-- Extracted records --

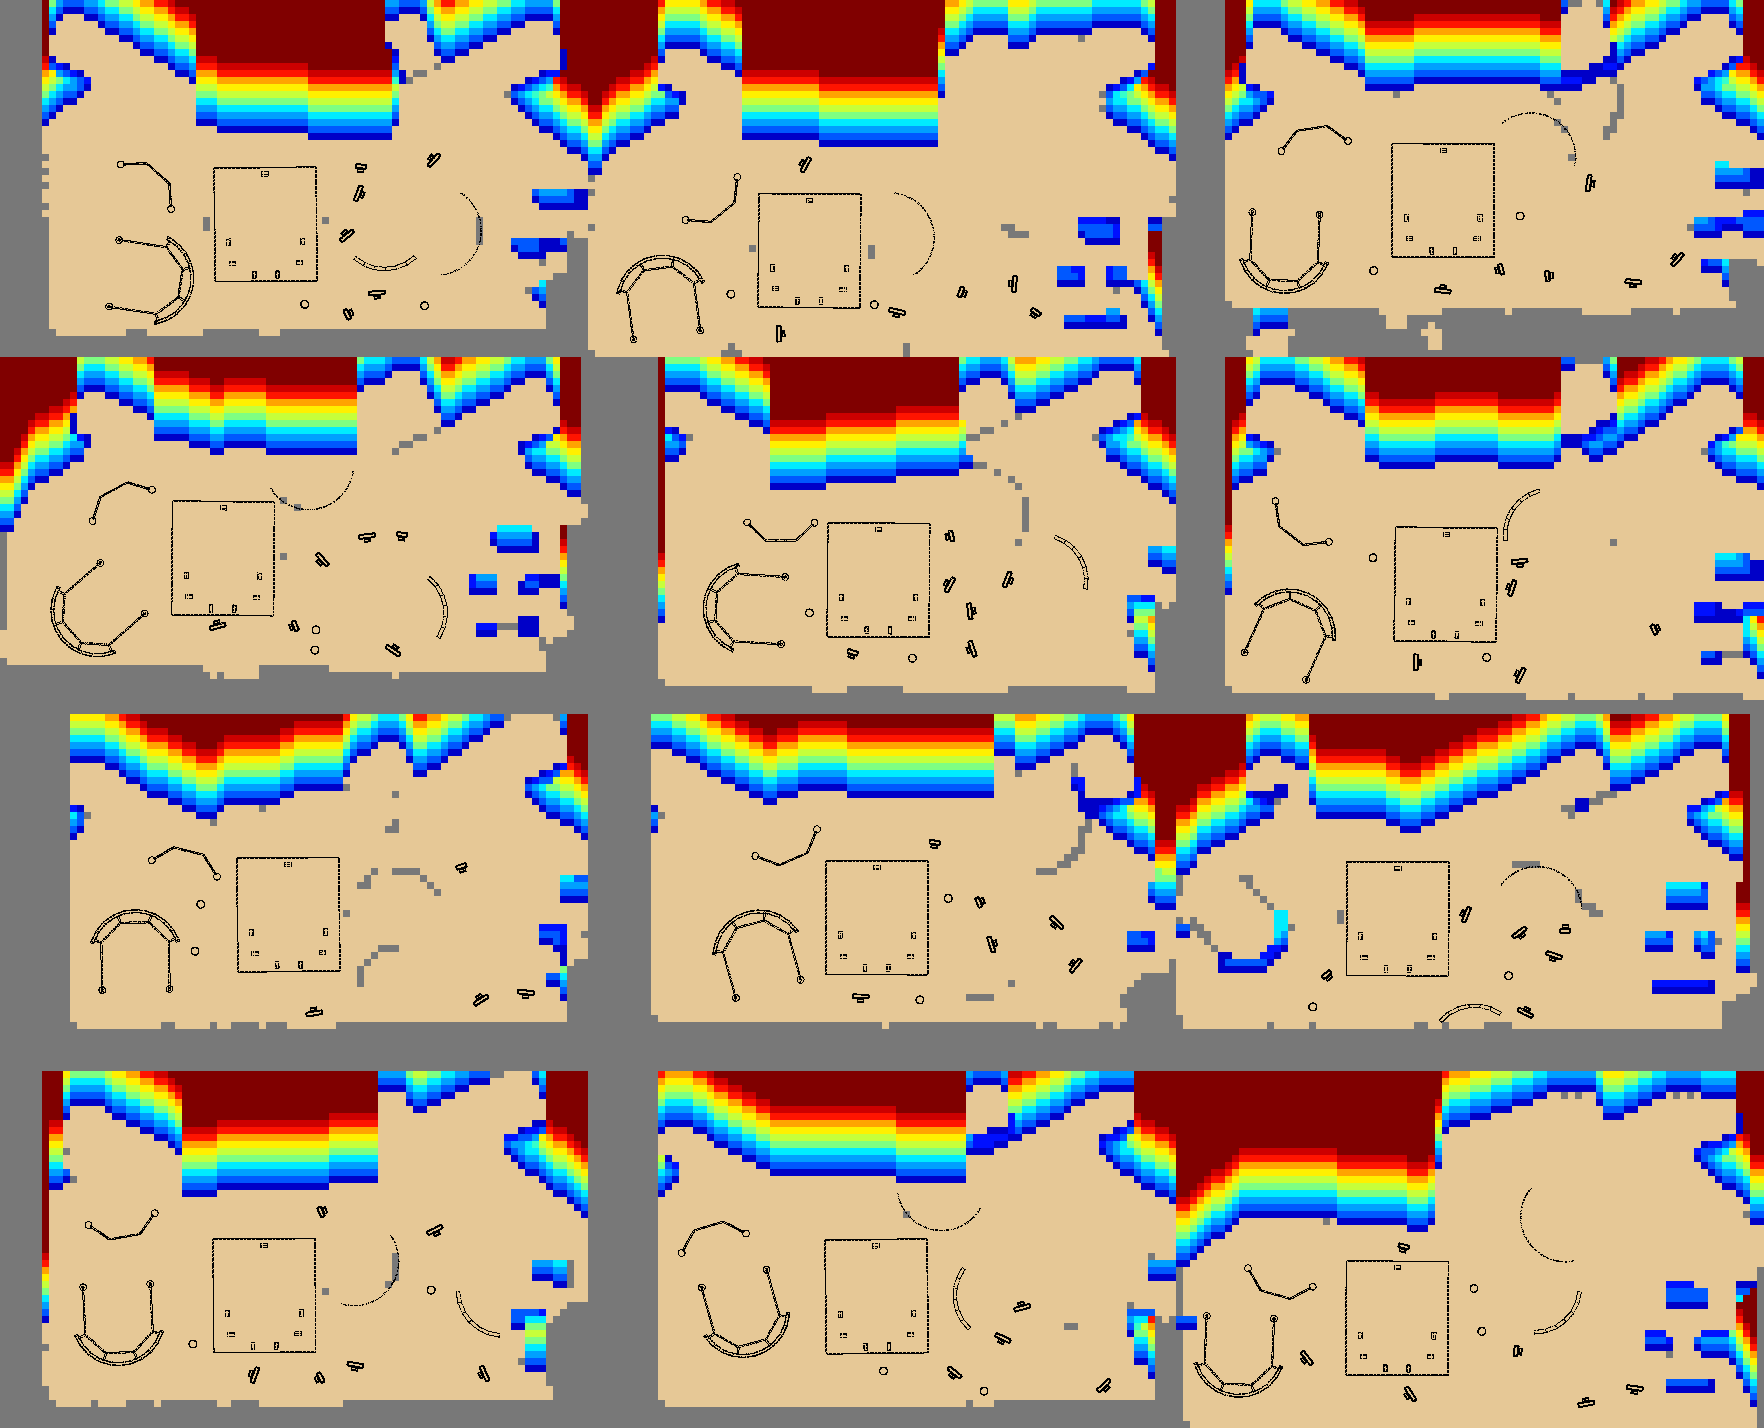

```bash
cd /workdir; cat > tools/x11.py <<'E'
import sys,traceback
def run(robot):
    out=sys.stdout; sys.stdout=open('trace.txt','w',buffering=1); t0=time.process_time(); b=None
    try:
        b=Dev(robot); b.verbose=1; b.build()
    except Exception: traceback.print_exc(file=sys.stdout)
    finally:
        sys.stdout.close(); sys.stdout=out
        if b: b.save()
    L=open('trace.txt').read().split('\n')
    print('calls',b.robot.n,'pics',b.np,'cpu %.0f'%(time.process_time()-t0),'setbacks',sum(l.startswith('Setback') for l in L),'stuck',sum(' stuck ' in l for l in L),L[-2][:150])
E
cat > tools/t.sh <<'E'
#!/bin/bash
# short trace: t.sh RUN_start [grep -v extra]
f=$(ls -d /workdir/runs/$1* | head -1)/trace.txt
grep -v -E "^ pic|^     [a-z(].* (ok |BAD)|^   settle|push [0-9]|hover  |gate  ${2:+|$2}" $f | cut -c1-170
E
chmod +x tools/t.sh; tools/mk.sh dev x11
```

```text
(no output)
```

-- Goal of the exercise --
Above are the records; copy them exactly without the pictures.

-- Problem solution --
```bash
cd /workdir; cat > tools/x11.py <<'E'
import sys,traceback
def run(robot):
    out=sys.stdout; sys.stdout=open('trace.txt','w',buffering=1); t0=time.process_time(); b=None
    try:
        b=Dev(robot); b.verbose=1; b.build()
    except Exception: traceback.print_exc(file=sys.stdout)
    finally:
        sys.stdout.close(); sys.stdout=out
        if b: b.save()
    L=open('trace.txt').read().split('\n')
    print('calls',b.robot.n,'pics',b.np,'cpu %.0f'%(time.process_time()-t0),'setbacks',sum(l.startswith('Setback') for l in L),'stuck',sum(' stuck ' in l for l in L),L[-2][:150])
E
cat > tools/t.sh <<'E'
#!/bin/bash
# short trace: t.sh RUN_start [grep -v extra]
f=$(ls -d /workdir/runs/$1* | head -1)/trace.txt
grep -v -E "^ pic|^     [a-z(].* (ok |BAD)|^   settle|push [0-9]|hover  |gate  ${2:+|$2}" $f | cut -c1-170
E
chmod +x tools/t.sh; tools/mk.sh dev x11
```

```text
(no output)
```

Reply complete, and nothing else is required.